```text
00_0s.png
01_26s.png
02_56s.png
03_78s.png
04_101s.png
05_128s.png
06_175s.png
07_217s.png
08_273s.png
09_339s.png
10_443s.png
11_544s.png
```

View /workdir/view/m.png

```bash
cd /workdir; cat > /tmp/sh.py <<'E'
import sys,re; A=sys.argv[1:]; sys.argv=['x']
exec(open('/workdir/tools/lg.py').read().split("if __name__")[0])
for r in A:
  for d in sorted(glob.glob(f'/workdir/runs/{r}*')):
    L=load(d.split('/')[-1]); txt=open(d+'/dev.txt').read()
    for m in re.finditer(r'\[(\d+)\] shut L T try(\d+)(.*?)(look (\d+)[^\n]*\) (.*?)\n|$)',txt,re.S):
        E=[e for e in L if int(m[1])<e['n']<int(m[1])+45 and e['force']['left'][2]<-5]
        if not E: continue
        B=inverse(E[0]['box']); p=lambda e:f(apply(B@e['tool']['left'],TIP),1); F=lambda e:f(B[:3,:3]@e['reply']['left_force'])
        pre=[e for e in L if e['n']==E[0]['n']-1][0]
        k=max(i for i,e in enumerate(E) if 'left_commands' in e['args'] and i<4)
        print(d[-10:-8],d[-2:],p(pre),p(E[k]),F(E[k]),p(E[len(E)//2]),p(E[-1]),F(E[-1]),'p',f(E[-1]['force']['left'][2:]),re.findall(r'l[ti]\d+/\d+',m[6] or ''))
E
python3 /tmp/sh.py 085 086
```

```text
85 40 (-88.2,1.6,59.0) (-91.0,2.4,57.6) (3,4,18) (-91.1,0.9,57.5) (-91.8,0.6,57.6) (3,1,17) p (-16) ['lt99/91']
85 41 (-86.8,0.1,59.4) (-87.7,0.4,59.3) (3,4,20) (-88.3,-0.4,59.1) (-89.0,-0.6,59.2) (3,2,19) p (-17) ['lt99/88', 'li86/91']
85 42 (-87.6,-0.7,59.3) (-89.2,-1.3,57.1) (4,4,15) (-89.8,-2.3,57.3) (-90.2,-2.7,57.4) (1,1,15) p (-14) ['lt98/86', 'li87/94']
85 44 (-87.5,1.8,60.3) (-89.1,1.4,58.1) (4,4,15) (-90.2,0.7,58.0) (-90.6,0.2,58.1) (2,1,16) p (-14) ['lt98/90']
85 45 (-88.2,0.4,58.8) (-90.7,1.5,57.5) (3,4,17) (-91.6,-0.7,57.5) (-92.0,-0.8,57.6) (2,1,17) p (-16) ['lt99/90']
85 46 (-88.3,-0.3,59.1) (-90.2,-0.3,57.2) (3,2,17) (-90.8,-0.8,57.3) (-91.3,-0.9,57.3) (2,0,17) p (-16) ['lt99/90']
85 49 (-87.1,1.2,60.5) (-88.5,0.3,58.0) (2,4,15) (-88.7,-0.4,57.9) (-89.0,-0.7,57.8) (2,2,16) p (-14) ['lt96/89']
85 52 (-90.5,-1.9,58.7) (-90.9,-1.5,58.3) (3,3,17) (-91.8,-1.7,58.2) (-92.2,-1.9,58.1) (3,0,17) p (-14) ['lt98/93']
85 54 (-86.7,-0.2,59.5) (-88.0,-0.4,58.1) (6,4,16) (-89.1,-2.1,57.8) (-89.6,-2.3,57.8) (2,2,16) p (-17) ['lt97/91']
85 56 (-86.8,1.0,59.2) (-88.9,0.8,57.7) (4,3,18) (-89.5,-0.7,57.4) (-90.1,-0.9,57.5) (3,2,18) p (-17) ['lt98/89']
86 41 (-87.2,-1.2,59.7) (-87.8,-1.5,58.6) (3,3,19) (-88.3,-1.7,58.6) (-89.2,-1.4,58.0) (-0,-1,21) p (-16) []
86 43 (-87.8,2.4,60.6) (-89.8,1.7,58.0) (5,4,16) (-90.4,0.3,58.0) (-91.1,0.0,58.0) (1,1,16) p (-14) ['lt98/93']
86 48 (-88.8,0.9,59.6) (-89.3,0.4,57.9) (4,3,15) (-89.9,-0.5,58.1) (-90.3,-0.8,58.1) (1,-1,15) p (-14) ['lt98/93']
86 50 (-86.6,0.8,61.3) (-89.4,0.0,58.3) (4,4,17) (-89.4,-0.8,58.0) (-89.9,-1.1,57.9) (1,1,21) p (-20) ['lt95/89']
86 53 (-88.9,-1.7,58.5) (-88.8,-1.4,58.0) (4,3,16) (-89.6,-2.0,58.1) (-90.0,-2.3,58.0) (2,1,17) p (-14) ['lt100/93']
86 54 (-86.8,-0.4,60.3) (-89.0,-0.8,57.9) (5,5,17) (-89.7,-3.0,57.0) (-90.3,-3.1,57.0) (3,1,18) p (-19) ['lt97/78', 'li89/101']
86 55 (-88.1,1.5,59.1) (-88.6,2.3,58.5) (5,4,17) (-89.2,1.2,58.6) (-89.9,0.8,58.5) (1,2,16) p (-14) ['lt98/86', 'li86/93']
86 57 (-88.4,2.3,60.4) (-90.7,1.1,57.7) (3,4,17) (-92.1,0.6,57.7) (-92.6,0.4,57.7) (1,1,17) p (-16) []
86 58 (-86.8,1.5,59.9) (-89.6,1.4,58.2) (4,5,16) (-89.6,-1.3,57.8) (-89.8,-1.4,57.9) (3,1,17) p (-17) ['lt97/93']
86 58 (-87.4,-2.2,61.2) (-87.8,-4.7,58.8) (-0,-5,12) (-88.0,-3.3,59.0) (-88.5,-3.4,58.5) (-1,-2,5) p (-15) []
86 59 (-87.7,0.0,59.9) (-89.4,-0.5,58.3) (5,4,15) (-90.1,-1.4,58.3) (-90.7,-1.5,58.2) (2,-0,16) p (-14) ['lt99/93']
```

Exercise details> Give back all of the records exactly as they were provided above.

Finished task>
```text
00_0s.png
01_26s.png
02_56s.png
03_78s.png
04_101s.png
05_128s.png
06_175s.png
07_217s.png
08_273s.png
09_339s.png
10_443s.png
11_544s.png
```

View /workdir/view/m.png

```bash
cd /workdir; cat > /tmp/sh.py <<'E'
import sys,re; A=sys.argv[1:]; sys.argv=['x']
exec(open('/workdir/tools/lg.py').read().split("if __name__")[0])
for r in A:
  for d in sorted(glob.glob(f'/workdir/runs/{r}*')):
    L=load(d.split('/')[-1]); txt=open(d+'/dev.txt').read()
    for m in re.finditer(r'\[(\d+)\] shut L T try(\d+)(.*?)(look (\d+)[^\n]*\) (.*?)\n|$)',txt,re.S):
        E=[e for e in L if int(m[1])<e['n']<int(m[1])+45 and e['force']['left'][2]<-5]
        if not E: continue
        B=inverse(E[0]['box']); p=lambda e:f(apply(B@e['tool']['left'],TIP),1); F=lambda e:f(B[:3,:3]@e['reply']['left_force'])
        pre=[e for e in L if e['n']==E[0]['n']-1][0]
        k=max(i for i,e in enumerate(E) if 'left_commands' in e['args'] and i<4)
        print(d[-10:-8],d[-2:],p(pre),p(E[k]),F(E[k]),p(E[len(E)//2]),p(E[-1]),F(E[-1]),'p',f(E[-1]['force']['left'][2:]),re.findall(r'l[ti]\d+/\d+',m[6] or ''))
E
python3 /tmp/sh.py 085 086
```

```text
85 40 (-88.2,1.6,59.0) (-91.0,2.4,57.6) (3,4,18) (-91.1,0.9,57.5) (-91.8,0.6,57.6) (3,1,17) p (-16) ['lt99/91']
85 41 (-86.8,0.1,59.4) (-87.7,0.4,59.3) (3,4,20) (-88.3,-0.4,59.1) (-89.0,-0.6,59.2) (3,2,19) p (-17) ['lt99/88', 'li86/91']
85 42 (-87.6,-0.7,59.3) (-89.2,-1.3,57.1) (4,4,15) (-89.8,-2.3,57.3) (-90.2,-2.7,57.4) (1,1,15) p (-14) ['lt98/86', 'li87/94']
85 44 (-87.5,1.8,60.3) (-89.1,1.4,58.1) (4,4,15) (-90.2,0.7,58.0) (-90.6,0.2,58.1) (2,1,16) p (-14) ['lt98/90']
85 45 (-88.2,0.4,58.8) (-90.7,1.5,57.5) (3,4,17) (-91.6,-0.7,57.5) (-92.0,-0.8,57.6) (2,1,17) p (-16) ['lt99/90']
85 46 (-88.3,-0.3,59.1) (-90.2,-0.3,57.2) (3,2,17) (-90.8,-0.8,57.3) (-91.3,-0.9,57.3) (2,0,17) p (-16) ['lt99/90']
85 49 (-87.1,1.2,60.5) (-88.5,0.3,58.0) (2,4,15) (-88.7,-0.4,57.9) (-89.0,-0.7,57.8) (2,2,16) p (-14) ['lt96/89']
85 52 (-90.5,-1.9,58.7) (-90.9,-1.5,58.3) (3,3,17) (-91.8,-1.7,58.2) (-92.2,-1.9,58.1) (3,0,17) p (-14) ['lt98/93']
85 54 (-86.7,-0.2,59.5) (-88.0,-0.4,58.1) (6,4,16) (-89.1,-2.1,57.8) (-89.6,-2.3,57.8) (2,2,16) p (-17) ['lt97/91']
85 56 (-86.8,1.0,59.2) (-88.9,0.8,57.7) (4,3,18) (-89.5,-0.7,57.4) (-90.1,-0.9,57.5) (3,2,18) p (-17) ['lt98/89']
86 41 (-87.2,-1.2,59.7) (-87.8,-1.5,58.6) (3,3,19) (-88.3,-1.7,58.6) (-89.2,-1.4,58.0) (-0,-1,21) p (-16) []
86 43 (-87.8,2.4,60.6) (-89.8,1.7,58.0) (5,4,16) (-90.4,0.3,58.0) (-91.1,0.0,58.0) (1,1,16) p (-14) ['lt98/93']
86 48 (-88.8,0.9,59.6) (-89.3,0.4,57.9) (4,3,15) (-89.9,-0.5,58.1) (-90.3,-0.8,58.1) (1,-1,15) p (-14) ['lt98/93']
86 50 (-86.6,0.8,61.3) (-89.4,0.0,58.3) (4,4,17) (-89.4,-0.8,58.0) (-89.9,-1.1,57.9) (1,1,21) p (-20) ['lt95/89']
86 53 (-88.9,-1.7,58.5) (-88.8,-1.4,58.0) (4,3,16) (-89.6,-2.0,58.1) (-90.0,-2.3,58.0) (2,1,17) p (-14) ['lt100/93']
86 54 (-86.8,-0.4,60.3) (-89.0,-0.8,57.9) (5,5,17) (-89.7,-3.0,57.0) (-90.3,-3.1,57.0) (3,1,18) p (-19) ['lt97/78', 'li89/101']
86 55 (-88.1,1.5,59.1) (-88.6,2.3,58.5) (5,4,17) (-89.2,1.2,58.6) (-89.9,0.8,58.5) (1,2,16) p (-14) ['lt98/86', 'li86/93']
86 57 (-88.4,2.3,60.4) (-90.7,1.1,57.7) (3,4,17) (-92.1,0.6,57.7) (-92.6,0.4,57.7) (1,1,17) p (-16) []
86 58 (-86.8,1.5,59.9) (-89.6,1.4,58.2) (4,5,16) (-89.6,-1.3,57.8) (-89.8,-1.4,57.9) (3,1,17) p (-17) ['lt97/93']
86 58 (-87.4,-2.2,61.2) (-87.8,-4.7,58.8) (-0,-5,12) (-88.0,-3.3,59.0) (-88.5,-3.4,58.5) (-1,-2,5) p (-15) []
86 59 (-87.7,0.0,59.9) (-89.4,-0.5,58.3) (5,4,15) (-90.1,-1.4,58.3) (-90.7,-1.5,58.2) (2,-0,16) p (-14) ['lt99/93']
```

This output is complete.